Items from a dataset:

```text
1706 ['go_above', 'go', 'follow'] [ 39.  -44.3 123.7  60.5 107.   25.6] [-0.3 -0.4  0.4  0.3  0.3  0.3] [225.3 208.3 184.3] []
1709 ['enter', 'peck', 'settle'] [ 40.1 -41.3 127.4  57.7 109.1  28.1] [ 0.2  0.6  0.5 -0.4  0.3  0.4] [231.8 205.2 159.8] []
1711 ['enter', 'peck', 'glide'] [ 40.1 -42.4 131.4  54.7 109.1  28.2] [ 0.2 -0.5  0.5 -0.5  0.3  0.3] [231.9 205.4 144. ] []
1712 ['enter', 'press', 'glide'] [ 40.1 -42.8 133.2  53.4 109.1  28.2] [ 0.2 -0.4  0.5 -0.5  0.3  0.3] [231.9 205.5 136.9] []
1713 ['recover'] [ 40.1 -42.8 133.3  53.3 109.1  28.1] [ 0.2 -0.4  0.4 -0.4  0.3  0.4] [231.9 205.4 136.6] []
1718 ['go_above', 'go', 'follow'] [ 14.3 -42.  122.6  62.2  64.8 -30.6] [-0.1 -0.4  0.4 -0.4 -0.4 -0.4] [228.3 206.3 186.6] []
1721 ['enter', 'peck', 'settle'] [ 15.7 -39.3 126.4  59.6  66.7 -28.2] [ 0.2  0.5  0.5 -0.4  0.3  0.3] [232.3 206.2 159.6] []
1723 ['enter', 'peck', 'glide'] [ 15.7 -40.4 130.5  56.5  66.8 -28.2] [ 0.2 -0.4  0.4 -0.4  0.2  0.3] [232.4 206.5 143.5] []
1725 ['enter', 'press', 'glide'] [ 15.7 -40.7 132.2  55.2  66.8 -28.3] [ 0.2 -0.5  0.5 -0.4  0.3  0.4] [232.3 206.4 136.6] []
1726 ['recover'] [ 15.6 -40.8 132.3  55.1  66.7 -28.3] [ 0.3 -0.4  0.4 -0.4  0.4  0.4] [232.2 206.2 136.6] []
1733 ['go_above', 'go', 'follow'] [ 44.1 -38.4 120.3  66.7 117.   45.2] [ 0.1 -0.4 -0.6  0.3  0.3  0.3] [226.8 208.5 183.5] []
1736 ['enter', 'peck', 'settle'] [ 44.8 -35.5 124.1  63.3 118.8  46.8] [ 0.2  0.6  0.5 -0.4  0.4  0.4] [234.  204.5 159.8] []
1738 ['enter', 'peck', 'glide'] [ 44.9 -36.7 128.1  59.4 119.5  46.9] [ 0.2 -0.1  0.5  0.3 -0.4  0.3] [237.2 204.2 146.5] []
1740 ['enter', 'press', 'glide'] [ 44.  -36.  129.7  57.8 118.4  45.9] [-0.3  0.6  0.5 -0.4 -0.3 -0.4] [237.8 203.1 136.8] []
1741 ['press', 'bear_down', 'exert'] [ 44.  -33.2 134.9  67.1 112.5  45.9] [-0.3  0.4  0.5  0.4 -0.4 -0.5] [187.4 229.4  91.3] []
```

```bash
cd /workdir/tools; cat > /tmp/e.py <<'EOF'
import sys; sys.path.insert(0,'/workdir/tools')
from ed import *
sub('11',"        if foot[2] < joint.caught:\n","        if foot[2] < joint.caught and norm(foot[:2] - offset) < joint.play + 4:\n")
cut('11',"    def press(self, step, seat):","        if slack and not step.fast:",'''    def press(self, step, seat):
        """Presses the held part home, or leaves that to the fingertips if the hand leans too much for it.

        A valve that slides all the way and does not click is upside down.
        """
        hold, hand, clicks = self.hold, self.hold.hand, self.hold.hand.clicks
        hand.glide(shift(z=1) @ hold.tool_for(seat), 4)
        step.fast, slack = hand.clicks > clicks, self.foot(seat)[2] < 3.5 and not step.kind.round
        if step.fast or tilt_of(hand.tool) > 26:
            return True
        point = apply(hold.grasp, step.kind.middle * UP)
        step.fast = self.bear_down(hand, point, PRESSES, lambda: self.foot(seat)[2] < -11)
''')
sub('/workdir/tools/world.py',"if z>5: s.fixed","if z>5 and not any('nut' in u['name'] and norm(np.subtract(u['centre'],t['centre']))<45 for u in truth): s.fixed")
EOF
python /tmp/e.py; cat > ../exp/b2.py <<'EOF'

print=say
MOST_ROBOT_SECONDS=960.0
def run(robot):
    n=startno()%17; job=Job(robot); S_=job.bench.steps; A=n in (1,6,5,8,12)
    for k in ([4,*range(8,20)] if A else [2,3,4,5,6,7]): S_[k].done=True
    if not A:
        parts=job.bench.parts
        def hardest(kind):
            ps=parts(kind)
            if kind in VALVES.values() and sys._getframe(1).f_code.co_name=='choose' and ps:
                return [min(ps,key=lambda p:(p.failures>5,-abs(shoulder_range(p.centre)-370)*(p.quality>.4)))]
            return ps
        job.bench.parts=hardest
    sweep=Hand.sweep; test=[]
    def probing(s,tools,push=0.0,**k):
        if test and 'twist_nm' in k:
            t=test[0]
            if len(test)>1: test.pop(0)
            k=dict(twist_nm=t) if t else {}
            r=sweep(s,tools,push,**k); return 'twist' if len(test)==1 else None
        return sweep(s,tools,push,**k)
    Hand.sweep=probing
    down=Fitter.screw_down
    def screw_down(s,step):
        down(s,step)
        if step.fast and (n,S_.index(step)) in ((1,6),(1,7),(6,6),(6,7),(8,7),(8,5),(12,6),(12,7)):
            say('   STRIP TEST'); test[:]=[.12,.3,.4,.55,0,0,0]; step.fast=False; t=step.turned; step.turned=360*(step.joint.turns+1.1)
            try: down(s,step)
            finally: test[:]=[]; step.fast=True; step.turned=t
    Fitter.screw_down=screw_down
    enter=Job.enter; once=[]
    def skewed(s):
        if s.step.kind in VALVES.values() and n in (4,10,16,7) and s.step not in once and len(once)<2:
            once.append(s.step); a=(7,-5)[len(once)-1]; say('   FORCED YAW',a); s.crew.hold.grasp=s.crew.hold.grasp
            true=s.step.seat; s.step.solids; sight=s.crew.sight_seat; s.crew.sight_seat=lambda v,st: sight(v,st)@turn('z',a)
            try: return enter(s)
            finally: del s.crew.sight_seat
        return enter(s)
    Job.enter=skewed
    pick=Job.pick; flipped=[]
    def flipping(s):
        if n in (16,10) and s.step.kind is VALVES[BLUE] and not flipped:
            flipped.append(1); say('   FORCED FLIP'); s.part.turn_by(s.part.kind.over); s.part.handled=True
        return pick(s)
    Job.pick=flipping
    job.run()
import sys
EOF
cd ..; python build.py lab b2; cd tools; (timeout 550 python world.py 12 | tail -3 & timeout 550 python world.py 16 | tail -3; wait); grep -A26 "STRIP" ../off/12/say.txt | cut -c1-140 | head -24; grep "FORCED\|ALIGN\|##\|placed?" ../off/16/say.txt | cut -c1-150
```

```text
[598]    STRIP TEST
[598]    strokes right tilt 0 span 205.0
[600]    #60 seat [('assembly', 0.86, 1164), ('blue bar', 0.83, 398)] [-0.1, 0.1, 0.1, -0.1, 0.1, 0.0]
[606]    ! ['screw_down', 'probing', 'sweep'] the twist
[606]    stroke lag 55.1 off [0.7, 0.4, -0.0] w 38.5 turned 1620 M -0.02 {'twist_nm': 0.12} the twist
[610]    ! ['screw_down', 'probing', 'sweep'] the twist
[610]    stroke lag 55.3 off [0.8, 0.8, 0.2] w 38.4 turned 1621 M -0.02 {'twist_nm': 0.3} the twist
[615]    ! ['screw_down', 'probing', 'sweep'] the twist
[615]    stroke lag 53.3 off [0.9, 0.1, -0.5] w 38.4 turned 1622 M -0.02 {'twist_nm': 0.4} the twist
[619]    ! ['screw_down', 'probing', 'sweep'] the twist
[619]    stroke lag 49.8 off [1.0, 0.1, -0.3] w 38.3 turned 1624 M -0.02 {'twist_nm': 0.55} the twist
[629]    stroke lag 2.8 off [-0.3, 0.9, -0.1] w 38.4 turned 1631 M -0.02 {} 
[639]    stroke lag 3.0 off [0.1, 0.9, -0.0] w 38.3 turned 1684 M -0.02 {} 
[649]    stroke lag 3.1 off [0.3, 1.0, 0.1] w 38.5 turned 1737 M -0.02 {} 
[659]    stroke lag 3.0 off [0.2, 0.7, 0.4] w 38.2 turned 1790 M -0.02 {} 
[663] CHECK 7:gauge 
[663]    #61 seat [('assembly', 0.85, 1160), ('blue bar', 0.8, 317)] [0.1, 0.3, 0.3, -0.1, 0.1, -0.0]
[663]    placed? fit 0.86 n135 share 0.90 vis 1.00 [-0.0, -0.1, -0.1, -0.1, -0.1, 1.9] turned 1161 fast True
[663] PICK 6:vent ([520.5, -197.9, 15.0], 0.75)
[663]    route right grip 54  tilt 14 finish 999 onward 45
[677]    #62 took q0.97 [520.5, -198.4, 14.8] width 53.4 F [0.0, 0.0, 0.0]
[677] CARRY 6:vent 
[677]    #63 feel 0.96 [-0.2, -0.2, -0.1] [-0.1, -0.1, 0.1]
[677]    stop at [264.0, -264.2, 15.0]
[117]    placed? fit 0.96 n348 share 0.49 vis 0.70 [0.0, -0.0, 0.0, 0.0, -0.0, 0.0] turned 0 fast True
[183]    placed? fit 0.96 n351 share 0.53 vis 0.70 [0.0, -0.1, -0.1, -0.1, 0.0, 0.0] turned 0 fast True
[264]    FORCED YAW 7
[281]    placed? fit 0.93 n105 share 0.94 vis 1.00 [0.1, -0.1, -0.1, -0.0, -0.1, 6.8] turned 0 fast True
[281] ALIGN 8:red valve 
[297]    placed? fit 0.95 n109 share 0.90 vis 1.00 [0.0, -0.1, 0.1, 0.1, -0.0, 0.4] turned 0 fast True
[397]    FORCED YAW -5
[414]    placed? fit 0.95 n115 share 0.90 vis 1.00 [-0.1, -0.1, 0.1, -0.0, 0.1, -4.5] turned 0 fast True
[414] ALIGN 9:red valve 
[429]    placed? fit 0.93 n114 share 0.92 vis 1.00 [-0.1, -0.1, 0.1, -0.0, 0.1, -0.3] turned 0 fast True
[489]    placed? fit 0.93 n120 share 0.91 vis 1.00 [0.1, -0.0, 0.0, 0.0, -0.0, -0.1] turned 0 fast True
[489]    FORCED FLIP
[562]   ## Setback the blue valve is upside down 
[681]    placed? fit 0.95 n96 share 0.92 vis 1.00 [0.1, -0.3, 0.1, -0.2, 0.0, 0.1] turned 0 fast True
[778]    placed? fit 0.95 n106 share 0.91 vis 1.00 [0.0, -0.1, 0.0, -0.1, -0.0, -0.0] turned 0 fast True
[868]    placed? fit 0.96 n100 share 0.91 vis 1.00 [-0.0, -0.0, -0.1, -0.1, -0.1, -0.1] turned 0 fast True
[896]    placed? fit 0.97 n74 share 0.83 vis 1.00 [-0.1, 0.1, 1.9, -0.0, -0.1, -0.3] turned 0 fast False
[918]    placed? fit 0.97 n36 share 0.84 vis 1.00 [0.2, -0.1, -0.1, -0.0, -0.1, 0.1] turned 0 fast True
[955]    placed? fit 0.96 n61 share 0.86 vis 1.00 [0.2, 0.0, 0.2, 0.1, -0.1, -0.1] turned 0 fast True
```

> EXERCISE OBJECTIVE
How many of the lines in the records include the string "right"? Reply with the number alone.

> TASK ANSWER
2